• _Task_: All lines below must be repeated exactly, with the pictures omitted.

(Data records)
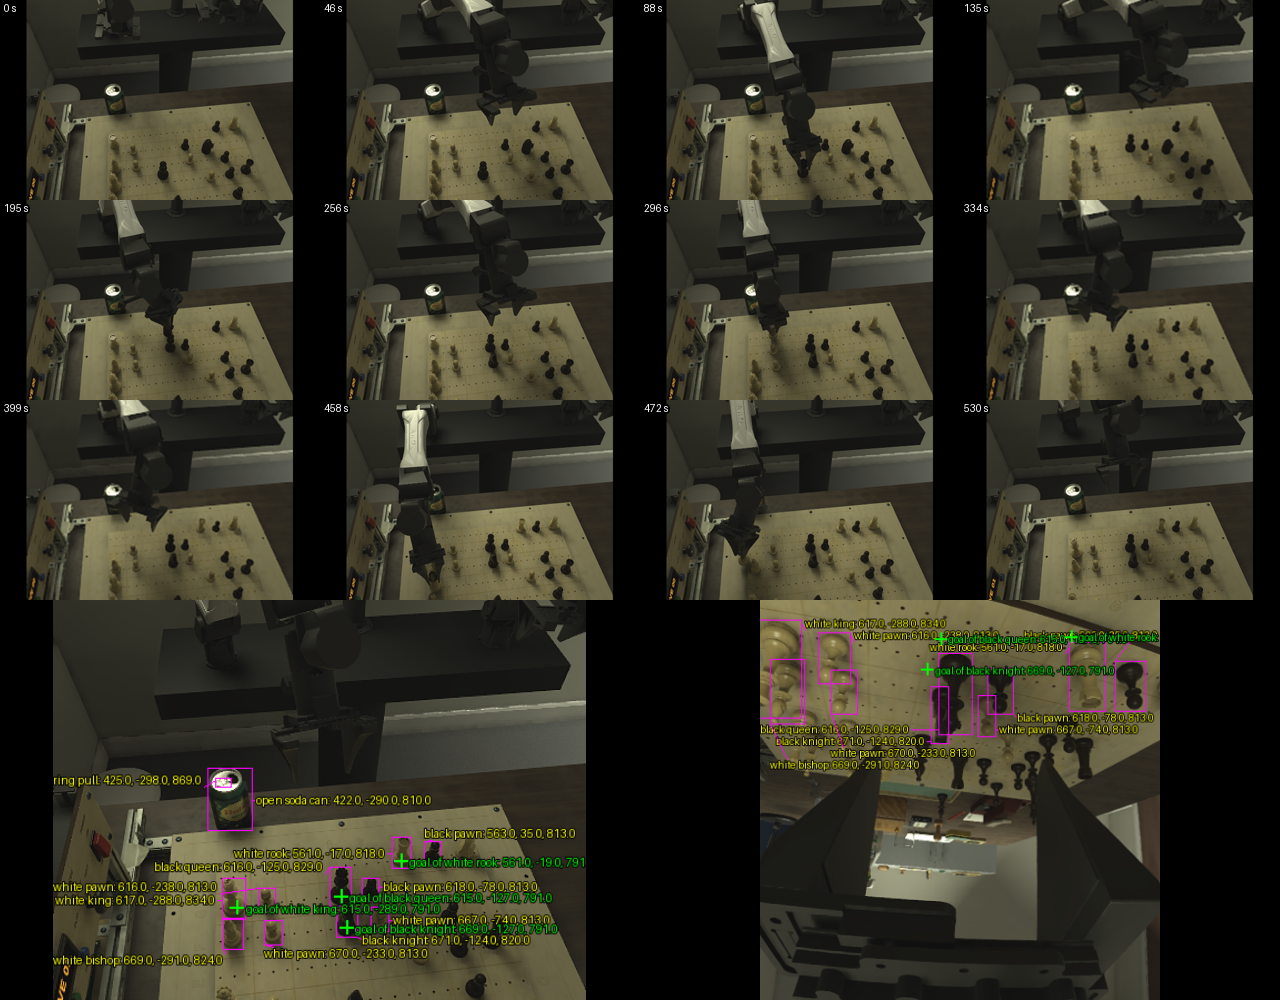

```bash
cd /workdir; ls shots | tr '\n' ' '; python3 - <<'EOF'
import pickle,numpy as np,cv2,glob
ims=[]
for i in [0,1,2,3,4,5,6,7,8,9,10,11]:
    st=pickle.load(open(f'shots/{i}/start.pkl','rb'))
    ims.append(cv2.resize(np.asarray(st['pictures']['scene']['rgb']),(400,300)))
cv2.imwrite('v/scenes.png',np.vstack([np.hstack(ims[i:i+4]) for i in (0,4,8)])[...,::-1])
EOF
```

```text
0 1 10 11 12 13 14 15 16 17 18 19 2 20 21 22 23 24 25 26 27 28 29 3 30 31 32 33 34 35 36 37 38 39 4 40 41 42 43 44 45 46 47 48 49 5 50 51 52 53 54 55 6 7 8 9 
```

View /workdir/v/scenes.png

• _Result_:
```bash
cd /workdir; ls shots | tr '\n' ' '; python3 - <<'EOF'
import pickle,numpy as np,cv2,glob
ims=[]
for i in [0,1,2,3,4,5,6,7,8,9,10,11]:
    st=pickle.load(open(f'shots/{i}/start.pkl','rb'))
    ims.append(cv2.resize(np.asarray(st['pictures']['scene']['rgb']),(400,300)))
cv2.imwrite('v/scenes.png',np.vstack([np.hstack(ims[i:i+4]) for i in (0,4,8)])[...,::-1])
EOF
```

```text
0 1 10 11 12 13 14 15 16 17 18 19 2 20 21 22 23 24 25 26 27 28 29 3 30 31 32 33 34 35 36 37 38 39 4 40 41 42 43 44 45 46 47 48 49 5 50 51 52 53 54 55 6 7 8 9 
```

View /workdir/v/scenes.png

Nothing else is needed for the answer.